Não é deste modo que eles podem corrigir a obra divina.
Diz o "starets" Zósimo: "Em verdade, há neles mais fantasia imaginativa do que em nós.
Eles pensam organizar segundo a justiça, mas, tendo rejeitado ao Cristo, acabam inundando o mundo de sangue, porque o sangue chama o sangue, e o gládio desembainhado será batido pelo gládio.
Se não houvesse a promessa do Cristo, os homens se teriam destruído mutuamente até o último par sobre a terra".
Palavras espantosas por sua força profética.
Dostoiévski revelou que a falta de honra e de sentimentalidade estão na base do socialismo revolucionário russo.
"O socialismo em nós propagou-se principalmente pelo sentimentalismo".
Mas o sentimentalismo é uma sensibilidade e uma compaixão falazes. E muitas vezes ele acaba na crueldade.
Pedro Verkhovenski diz a Stavroguin: "No fundo, nosso ensinamento é a negação da honra, e, admitindo abertamente a desonra, pode-se trair a si facilmente todo homem russo".
Responde-lhe Stavroguin: "O direito à desonra: para isso todos acorrem a nós, não sobrará um só".
Verkhovenski define também a importância pela coisa revolucionária de Fedka Katorjnik e outros "belos patifes".
"Aquela é uma bela gente que oportunamente pode ser muito útil, mas que faz perder muito tempo, exigindo vigilância constante".
Analisando mais adiante os fatores da revolução diz ainda Verkhovenski:
"A força mais importante, o cimento que liga todo o conjunto é a vergonha de uma opinião própria.
Isto é uma força.
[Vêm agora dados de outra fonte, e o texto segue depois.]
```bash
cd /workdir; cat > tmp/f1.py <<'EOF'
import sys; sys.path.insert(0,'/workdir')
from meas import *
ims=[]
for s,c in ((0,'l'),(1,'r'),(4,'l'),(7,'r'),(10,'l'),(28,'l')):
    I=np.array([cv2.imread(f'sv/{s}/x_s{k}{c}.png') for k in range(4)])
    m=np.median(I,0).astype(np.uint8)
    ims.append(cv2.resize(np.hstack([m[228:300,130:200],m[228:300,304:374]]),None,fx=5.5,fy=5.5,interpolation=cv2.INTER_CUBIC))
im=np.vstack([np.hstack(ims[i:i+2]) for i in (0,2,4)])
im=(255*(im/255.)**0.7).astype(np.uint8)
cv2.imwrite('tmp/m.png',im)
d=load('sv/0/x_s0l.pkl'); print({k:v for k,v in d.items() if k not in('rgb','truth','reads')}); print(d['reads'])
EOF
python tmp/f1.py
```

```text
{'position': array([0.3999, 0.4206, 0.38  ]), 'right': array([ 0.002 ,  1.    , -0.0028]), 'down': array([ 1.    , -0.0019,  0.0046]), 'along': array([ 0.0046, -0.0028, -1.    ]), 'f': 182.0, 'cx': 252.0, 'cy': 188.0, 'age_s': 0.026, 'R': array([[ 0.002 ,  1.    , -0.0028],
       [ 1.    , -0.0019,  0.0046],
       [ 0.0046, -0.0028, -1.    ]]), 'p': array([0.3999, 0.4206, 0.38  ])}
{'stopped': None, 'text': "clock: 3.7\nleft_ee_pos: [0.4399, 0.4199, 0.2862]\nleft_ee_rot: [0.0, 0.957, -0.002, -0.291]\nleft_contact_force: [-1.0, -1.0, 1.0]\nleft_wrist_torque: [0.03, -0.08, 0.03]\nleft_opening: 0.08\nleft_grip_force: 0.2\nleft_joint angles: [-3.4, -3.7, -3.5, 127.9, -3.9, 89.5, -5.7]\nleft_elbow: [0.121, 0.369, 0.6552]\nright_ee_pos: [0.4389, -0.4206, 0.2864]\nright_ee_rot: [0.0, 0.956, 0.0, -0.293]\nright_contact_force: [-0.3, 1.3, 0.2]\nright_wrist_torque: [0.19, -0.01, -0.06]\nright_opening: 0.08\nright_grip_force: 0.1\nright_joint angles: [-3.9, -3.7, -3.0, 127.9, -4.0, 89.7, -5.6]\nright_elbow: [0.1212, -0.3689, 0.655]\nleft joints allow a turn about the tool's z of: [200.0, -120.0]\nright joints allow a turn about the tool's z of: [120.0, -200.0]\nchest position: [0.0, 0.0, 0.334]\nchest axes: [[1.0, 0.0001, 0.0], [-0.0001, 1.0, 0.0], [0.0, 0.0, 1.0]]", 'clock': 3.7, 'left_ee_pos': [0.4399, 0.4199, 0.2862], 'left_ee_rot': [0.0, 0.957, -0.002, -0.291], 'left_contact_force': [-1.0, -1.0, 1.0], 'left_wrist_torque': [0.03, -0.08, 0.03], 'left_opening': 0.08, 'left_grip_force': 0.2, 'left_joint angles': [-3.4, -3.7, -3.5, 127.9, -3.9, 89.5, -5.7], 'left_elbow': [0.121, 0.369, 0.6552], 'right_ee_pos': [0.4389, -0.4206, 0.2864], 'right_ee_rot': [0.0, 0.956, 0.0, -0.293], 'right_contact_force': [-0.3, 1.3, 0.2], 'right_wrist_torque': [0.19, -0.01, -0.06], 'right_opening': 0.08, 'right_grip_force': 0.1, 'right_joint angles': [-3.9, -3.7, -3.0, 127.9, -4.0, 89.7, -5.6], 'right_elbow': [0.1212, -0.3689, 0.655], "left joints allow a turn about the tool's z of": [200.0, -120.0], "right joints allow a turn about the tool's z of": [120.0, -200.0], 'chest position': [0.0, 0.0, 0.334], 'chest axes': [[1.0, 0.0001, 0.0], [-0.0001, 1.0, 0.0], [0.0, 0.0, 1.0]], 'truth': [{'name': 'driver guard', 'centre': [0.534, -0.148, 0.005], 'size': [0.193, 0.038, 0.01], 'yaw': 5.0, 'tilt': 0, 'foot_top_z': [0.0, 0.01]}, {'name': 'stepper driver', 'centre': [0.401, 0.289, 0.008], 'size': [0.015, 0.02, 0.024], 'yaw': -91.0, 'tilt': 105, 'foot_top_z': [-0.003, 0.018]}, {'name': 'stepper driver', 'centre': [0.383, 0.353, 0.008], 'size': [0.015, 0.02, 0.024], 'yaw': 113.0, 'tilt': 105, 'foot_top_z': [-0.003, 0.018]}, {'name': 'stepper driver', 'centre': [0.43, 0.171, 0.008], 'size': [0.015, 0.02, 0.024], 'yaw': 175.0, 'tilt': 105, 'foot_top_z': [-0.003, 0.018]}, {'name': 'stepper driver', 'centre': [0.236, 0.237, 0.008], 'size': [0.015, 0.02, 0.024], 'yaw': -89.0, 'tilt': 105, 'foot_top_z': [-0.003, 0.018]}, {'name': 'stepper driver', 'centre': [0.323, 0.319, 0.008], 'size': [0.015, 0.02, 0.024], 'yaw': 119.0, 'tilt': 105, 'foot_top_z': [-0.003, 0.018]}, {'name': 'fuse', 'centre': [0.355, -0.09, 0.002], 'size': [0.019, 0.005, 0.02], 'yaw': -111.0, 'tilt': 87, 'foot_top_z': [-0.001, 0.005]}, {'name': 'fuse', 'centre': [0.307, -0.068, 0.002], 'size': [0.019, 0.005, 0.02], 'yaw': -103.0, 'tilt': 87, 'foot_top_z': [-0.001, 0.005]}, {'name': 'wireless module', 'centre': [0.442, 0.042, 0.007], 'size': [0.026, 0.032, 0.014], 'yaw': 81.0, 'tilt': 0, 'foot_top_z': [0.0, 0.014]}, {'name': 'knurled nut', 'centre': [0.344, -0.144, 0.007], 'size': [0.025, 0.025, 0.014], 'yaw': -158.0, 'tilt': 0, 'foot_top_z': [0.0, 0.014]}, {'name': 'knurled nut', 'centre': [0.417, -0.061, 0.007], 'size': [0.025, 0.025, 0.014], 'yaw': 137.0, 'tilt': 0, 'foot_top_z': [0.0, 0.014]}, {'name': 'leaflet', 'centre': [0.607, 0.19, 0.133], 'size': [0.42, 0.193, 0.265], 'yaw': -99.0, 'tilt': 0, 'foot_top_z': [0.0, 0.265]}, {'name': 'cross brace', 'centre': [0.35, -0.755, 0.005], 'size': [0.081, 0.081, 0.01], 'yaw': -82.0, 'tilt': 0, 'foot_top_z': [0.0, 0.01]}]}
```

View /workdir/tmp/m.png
Uma força que trabalha, que se esforça por chegar a este fim que ninguém guarda na cabeça uma ideia particular sua. Eles consideram isso uma vergonha."
Assim todos os fatores psíquicos da revolução testemunham que até seus fundamentos e sua fonte primária ela nega a personalidade individual, sua qualidade, sua responsabilidade, seu valor absoluto.
A moral revolucionária não conhece a personalidade, como base de toda estimação, de todo julgamento moral.
É uma moral impessoal e que nega todo valor moral à personalidade, às qualidades pessoais, que nega a autonomia moral.
Ela admite servir-se de toda personalidade humana como de simples meio, de simples material, ela permite o uso de tal meio que parece bom para a vitória da coisa revolucionária.
A revolução é amoral por natureza, ela se coloca além do bem e do mal.
E nisto a contrarrevolução exteriormente se lhe parece muito.
É em nome da dignidade da personalidade humana e de seu valor moral que Dostoiévski se ergue contra a revolução e contra a moral revolucionária.
Pois na corrente revolucionária, a personalidade nunca representa um papel moral ativo.
A revolução é obsessão, loucura. Obsessão, loucura que atacam a personalidade, paralisam sua liberdade, acarretam uma submissão completa a uma corrente impessoal e inumana.
Os próprios dirigentes da revolução não sabem qual o espírito que os conduz.
Aparentemente ativos, na verdade eles são passivos, seu espírito está em poder de demônios que eles desencadearam no fundo de si mesmos.
Joseph de Maistre, no seu livro "Considerações sobre a França", fez ressaltar a propósito da Revolução francesa este caráter passivo dos chefes da revolução.
A imagem humana altera-se na revolução. O homem perde sua liberdade, torna-se escravo dos espíritos elementares.
O homem se revolta, mas não tem mais sua autonomia, Está em poder de um senhor estranho, inumano, impessoal.
Nisto está o segredo da revolução. E nisto aparece sua falta de humanidade.
O homem que se deixasse guiar por sua liberdade espiritual, por sua força criadora de qualidade individual, não poderia ser presa de correntes revolucionárias.
É daí que vêm a desonra, a ausência de opinião particular, o despotismo de uns e a escravidão de outros.
Pelo próprio caráter de sua concepção de mundo, Dostoiévski opõe à revolução o princípio pessoal, o valor qualitativo e o preço absoluto da personalidade.
Ele denuncia a mentira anticristã do coletivismo impessoal e inumano, a falsa universalidade da religião do socialismo.